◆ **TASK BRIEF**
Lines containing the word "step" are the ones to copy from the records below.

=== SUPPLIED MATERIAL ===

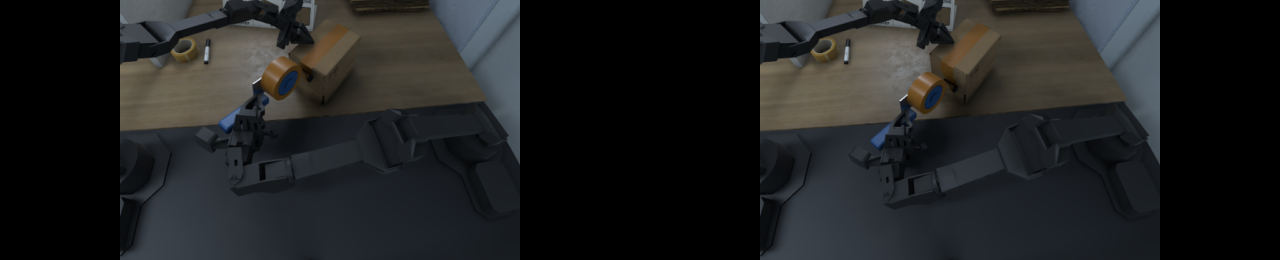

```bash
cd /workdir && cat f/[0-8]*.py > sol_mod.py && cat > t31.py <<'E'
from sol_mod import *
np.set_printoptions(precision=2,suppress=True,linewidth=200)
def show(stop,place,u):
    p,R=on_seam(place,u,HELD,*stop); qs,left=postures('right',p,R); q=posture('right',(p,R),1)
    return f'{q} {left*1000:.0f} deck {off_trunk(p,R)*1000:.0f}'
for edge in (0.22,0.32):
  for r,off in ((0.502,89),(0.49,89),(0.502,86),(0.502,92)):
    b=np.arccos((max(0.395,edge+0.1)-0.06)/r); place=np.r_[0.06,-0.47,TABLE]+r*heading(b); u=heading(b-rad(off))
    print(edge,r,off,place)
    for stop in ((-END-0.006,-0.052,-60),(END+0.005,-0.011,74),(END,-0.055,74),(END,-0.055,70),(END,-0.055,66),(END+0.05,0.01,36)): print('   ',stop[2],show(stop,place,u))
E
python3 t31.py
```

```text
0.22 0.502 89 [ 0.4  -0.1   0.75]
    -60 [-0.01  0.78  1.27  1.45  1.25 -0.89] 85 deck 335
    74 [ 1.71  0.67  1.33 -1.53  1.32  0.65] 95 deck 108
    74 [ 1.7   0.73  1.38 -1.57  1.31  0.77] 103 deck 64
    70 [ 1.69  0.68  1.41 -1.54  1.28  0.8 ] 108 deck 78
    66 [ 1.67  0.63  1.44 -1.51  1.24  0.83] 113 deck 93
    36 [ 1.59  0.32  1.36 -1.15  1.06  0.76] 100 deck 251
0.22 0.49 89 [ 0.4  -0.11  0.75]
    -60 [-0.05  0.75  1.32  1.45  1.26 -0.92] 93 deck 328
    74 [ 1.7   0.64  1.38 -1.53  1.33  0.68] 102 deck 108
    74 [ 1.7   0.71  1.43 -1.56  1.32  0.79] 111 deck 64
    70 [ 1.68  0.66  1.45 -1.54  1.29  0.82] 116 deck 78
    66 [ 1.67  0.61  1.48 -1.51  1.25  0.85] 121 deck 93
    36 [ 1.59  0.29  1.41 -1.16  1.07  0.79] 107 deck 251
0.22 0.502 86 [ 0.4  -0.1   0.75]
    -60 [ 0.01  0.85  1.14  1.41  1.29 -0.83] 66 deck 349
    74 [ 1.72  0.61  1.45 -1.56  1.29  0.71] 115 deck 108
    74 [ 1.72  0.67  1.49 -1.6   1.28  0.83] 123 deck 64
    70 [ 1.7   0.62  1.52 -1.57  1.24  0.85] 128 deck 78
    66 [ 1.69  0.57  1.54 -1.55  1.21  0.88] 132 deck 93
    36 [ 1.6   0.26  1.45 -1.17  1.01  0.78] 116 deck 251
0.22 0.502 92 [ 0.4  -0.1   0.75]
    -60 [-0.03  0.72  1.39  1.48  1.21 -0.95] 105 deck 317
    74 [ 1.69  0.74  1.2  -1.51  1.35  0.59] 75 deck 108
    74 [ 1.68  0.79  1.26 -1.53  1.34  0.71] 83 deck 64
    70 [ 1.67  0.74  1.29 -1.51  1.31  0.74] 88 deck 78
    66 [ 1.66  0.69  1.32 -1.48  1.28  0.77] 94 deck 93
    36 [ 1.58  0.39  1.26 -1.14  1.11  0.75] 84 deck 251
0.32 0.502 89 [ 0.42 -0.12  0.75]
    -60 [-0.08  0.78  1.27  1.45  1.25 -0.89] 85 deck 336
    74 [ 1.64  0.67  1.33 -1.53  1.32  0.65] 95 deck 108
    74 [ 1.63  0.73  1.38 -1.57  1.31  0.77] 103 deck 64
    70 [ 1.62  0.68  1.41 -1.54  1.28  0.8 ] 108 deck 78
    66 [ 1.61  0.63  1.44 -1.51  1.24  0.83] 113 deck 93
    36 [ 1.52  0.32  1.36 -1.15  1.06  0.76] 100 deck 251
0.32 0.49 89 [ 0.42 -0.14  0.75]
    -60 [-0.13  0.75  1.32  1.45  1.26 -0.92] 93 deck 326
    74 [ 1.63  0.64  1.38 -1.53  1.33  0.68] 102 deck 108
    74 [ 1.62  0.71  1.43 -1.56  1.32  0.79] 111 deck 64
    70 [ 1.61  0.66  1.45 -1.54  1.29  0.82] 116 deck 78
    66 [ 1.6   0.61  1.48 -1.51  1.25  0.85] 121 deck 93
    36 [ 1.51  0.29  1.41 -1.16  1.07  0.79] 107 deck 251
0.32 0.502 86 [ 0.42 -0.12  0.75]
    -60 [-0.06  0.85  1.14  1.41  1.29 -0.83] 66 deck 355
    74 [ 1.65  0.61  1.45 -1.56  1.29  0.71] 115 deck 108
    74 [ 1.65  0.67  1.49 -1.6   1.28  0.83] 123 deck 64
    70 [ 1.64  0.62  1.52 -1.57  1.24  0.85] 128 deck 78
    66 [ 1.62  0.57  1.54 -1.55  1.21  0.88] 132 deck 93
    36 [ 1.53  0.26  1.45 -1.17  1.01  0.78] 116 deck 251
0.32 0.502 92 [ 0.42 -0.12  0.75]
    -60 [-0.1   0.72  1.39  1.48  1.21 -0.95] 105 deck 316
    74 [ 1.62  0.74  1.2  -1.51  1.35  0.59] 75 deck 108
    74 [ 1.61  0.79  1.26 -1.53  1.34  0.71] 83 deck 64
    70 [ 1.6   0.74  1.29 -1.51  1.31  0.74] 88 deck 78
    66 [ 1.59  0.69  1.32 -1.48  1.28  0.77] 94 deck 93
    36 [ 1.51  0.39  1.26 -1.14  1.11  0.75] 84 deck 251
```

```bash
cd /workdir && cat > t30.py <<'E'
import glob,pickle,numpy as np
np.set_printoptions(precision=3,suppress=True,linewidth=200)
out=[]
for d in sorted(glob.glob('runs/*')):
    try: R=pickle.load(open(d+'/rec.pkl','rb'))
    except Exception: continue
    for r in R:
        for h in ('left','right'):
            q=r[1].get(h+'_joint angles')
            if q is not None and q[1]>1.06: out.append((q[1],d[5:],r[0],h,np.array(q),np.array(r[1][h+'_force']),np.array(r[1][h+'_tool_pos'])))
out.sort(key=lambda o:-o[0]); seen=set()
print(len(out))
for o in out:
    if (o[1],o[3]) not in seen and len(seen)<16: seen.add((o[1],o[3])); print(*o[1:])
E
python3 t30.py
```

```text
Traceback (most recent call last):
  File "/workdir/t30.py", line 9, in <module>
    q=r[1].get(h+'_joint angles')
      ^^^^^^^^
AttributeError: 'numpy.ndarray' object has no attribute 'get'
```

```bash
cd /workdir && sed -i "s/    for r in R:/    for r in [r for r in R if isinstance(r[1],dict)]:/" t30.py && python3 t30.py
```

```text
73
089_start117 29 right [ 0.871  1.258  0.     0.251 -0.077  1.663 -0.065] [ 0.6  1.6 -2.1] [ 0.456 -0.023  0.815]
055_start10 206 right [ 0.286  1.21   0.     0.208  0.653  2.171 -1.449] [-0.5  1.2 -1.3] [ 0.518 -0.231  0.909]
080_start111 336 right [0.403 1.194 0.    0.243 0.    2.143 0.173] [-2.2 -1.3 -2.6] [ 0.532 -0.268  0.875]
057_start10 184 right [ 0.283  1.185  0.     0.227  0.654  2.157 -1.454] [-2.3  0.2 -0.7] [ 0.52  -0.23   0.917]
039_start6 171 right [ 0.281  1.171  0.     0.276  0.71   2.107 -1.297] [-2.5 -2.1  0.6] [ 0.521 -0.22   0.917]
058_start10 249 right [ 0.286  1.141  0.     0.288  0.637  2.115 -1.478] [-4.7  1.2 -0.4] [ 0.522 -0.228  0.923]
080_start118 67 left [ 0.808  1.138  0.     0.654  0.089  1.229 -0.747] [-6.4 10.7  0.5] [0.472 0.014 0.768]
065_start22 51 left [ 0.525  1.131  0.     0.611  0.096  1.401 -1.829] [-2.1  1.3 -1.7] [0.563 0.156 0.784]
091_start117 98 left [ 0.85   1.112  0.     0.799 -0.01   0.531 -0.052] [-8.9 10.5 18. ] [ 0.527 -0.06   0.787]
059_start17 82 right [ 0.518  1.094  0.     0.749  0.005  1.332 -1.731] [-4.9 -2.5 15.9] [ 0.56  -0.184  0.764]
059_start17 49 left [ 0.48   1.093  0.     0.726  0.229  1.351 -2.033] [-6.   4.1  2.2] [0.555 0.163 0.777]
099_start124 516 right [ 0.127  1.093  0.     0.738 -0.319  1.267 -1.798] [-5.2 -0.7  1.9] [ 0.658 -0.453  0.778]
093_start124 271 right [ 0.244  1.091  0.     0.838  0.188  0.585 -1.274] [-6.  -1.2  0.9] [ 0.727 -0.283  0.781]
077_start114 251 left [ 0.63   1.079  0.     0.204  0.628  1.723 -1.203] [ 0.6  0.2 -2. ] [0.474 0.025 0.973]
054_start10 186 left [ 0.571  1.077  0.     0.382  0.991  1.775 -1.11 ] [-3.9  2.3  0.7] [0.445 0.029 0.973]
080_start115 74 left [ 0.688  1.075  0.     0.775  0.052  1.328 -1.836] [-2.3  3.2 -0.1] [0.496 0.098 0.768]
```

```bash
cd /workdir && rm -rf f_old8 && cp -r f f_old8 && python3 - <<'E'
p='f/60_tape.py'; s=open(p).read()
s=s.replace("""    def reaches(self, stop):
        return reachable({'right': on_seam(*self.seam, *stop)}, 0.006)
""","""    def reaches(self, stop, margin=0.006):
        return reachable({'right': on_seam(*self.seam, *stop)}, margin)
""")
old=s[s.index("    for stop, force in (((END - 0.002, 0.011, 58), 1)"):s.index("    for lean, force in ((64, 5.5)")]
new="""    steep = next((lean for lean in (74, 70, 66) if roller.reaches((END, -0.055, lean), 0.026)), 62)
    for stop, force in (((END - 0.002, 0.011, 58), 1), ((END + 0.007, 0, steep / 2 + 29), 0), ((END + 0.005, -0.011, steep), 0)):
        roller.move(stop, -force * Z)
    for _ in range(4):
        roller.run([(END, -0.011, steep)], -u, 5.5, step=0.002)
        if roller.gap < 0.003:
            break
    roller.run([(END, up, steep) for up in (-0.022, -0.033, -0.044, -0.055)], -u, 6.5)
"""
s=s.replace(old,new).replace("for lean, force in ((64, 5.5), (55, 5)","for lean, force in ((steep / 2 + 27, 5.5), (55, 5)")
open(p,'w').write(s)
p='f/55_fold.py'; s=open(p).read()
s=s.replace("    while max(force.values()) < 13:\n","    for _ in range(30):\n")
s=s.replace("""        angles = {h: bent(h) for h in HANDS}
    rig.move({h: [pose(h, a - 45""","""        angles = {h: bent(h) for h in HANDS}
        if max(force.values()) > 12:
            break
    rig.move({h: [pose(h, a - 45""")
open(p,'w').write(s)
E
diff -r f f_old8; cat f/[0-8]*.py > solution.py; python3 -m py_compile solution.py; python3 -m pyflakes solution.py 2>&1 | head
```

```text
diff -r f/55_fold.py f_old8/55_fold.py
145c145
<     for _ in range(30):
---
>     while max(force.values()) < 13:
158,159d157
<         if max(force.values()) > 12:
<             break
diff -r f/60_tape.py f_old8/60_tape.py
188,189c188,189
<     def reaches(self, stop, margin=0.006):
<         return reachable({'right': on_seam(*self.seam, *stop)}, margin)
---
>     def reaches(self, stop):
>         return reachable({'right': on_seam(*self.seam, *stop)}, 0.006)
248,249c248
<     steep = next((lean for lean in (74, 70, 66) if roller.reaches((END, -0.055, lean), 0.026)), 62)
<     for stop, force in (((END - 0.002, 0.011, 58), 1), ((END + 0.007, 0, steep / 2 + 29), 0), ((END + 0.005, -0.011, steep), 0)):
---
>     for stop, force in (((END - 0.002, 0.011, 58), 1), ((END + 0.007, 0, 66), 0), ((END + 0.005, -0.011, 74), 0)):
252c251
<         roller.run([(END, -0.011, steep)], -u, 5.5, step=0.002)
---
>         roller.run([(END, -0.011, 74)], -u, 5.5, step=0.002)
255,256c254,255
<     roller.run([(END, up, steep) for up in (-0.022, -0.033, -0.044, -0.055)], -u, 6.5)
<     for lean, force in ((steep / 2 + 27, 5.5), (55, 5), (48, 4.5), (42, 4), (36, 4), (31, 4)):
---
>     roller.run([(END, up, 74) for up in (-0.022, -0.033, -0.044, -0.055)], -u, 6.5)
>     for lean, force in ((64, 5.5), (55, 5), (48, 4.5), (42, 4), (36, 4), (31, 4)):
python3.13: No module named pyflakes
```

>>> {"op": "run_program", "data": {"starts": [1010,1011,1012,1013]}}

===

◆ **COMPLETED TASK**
        roller.run([(END, -0.011, steep)], -u, 5.5, step=0.002)
<         roller.run([(END, -0.011, steep)], -u, 5.5, step=0.002)
>         roller.run([(END, -0.011, 74)], -u, 5.5, step=0.002)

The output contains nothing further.